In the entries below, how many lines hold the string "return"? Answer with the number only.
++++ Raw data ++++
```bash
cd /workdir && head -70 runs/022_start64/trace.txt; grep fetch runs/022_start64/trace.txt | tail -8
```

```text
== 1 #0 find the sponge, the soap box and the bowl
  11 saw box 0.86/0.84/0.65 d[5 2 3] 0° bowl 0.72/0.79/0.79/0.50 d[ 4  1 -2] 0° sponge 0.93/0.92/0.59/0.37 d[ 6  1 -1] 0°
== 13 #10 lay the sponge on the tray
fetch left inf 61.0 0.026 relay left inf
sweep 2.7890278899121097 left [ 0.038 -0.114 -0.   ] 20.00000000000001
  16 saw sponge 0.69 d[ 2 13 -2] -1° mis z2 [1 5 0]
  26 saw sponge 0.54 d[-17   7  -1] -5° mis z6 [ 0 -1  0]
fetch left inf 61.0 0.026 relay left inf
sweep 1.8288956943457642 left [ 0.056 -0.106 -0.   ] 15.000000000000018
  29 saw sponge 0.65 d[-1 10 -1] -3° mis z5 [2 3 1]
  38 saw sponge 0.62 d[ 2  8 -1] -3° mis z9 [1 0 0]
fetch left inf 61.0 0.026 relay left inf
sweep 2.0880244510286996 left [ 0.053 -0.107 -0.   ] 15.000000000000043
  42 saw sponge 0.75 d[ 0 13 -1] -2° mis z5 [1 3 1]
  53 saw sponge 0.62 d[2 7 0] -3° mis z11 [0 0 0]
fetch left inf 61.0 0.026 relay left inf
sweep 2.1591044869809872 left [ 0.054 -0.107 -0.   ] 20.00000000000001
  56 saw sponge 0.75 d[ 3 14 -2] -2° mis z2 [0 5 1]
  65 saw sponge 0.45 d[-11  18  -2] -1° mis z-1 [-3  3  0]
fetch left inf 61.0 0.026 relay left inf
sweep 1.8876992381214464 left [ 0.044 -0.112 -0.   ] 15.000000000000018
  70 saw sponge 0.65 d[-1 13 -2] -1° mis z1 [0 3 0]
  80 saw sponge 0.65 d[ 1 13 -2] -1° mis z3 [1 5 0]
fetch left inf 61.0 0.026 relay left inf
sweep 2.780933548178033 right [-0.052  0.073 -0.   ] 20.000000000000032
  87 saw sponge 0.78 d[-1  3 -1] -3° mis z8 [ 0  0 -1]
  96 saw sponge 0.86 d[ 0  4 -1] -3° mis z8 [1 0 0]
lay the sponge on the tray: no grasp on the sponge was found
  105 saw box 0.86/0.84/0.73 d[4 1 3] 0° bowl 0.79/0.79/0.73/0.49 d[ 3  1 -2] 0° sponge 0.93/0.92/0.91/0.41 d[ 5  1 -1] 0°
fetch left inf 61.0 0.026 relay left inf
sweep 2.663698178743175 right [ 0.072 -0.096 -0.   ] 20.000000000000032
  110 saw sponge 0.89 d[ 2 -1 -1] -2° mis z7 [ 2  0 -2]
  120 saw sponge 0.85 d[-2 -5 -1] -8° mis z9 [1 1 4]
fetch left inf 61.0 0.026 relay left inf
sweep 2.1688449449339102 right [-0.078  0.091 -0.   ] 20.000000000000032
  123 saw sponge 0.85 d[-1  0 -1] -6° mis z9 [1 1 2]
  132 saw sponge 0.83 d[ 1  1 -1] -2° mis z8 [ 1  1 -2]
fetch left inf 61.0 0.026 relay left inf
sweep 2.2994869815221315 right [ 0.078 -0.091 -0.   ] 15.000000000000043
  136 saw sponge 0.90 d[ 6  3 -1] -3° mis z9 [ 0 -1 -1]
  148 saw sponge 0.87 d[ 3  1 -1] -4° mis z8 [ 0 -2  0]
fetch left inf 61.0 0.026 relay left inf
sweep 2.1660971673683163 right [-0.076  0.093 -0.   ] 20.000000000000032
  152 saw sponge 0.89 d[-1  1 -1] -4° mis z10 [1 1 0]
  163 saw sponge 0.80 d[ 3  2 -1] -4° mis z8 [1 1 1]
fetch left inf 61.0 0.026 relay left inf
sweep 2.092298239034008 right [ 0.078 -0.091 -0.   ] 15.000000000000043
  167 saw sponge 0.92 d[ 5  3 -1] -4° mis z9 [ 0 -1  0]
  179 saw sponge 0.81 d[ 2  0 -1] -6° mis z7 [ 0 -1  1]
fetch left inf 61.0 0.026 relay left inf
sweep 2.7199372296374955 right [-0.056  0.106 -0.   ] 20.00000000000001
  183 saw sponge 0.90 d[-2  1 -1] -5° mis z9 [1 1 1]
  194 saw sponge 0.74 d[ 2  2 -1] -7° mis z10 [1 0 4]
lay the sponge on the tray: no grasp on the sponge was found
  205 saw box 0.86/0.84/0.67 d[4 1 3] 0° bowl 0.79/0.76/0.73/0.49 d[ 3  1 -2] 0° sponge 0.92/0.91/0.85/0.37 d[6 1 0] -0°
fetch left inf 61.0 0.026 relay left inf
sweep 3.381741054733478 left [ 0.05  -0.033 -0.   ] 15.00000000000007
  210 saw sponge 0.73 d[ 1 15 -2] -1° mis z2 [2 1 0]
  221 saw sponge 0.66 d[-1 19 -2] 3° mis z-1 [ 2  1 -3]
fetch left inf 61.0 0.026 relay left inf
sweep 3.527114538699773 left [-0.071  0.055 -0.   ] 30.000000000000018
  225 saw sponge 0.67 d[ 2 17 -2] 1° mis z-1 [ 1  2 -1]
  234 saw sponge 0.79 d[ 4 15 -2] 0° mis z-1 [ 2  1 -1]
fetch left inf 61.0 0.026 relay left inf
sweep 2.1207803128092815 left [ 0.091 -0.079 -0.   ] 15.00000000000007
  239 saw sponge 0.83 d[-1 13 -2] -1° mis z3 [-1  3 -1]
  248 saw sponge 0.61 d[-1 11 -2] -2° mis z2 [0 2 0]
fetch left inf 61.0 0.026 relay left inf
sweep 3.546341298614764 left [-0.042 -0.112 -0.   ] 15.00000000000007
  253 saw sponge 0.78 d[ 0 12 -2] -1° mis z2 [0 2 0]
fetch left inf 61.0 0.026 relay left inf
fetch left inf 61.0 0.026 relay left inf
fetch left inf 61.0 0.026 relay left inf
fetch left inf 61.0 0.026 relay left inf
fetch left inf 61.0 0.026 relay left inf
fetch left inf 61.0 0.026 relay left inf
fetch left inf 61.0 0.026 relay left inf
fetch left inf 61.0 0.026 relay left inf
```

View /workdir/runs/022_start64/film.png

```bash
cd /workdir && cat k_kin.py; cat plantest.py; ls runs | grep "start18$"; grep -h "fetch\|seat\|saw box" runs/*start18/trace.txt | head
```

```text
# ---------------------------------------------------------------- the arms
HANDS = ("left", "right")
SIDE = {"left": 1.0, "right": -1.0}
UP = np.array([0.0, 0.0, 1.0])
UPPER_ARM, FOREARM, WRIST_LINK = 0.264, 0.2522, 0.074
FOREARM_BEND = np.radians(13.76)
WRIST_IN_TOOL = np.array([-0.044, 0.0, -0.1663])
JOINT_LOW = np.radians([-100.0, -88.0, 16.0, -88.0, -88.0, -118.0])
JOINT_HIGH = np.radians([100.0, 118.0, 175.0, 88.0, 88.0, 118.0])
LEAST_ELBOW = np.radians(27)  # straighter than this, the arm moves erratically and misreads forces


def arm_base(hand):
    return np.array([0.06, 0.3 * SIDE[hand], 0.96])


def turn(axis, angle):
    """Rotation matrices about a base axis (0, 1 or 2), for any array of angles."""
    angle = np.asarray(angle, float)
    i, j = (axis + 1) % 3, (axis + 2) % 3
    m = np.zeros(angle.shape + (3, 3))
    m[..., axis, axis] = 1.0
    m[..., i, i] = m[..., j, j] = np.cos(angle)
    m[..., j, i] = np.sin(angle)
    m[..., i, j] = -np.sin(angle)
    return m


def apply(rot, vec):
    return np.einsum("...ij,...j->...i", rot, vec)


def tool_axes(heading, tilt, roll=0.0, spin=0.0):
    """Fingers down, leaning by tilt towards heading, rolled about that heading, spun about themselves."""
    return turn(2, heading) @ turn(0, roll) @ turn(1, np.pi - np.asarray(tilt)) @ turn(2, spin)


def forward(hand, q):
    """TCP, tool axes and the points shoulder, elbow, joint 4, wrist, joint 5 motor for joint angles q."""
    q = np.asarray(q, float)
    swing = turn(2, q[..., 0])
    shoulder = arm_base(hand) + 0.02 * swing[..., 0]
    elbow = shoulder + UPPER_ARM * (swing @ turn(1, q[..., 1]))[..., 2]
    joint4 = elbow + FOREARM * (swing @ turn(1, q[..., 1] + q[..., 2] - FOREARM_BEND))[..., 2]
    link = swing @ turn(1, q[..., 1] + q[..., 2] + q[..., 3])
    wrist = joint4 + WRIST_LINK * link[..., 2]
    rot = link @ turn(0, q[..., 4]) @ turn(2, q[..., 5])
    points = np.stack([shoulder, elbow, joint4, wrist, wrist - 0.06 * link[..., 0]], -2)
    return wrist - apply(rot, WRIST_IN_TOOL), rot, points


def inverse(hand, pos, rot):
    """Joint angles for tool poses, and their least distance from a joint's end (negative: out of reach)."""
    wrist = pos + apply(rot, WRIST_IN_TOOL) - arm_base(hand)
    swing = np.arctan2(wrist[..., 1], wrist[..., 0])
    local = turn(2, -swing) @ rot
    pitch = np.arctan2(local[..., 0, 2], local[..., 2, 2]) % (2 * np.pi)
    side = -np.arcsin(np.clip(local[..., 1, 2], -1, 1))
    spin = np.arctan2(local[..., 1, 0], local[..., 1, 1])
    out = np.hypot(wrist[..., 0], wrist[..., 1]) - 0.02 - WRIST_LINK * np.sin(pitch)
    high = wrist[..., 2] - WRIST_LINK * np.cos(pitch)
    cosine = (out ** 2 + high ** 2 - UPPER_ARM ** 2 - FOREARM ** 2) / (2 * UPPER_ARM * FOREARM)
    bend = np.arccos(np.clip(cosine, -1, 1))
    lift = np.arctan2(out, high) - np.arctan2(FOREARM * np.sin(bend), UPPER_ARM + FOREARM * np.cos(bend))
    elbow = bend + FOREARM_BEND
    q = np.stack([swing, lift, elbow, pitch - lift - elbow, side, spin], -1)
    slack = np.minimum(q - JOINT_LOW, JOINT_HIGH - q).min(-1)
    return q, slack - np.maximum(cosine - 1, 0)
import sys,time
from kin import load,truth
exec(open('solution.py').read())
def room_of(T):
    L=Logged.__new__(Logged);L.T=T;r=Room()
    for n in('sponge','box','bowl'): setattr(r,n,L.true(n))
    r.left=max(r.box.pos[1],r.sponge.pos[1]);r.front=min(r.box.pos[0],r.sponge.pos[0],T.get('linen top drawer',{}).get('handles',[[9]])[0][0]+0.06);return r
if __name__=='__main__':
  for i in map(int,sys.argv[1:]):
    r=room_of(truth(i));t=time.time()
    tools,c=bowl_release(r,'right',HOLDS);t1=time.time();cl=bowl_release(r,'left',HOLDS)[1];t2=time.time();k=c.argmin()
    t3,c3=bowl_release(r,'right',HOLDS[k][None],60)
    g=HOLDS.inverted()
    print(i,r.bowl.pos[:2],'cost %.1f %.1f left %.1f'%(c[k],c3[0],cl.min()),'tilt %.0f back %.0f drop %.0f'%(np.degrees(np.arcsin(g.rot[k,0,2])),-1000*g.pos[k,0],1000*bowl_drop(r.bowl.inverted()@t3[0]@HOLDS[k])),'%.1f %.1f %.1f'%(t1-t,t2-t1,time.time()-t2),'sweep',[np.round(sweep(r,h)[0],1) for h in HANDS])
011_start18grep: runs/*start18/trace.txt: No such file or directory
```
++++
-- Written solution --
7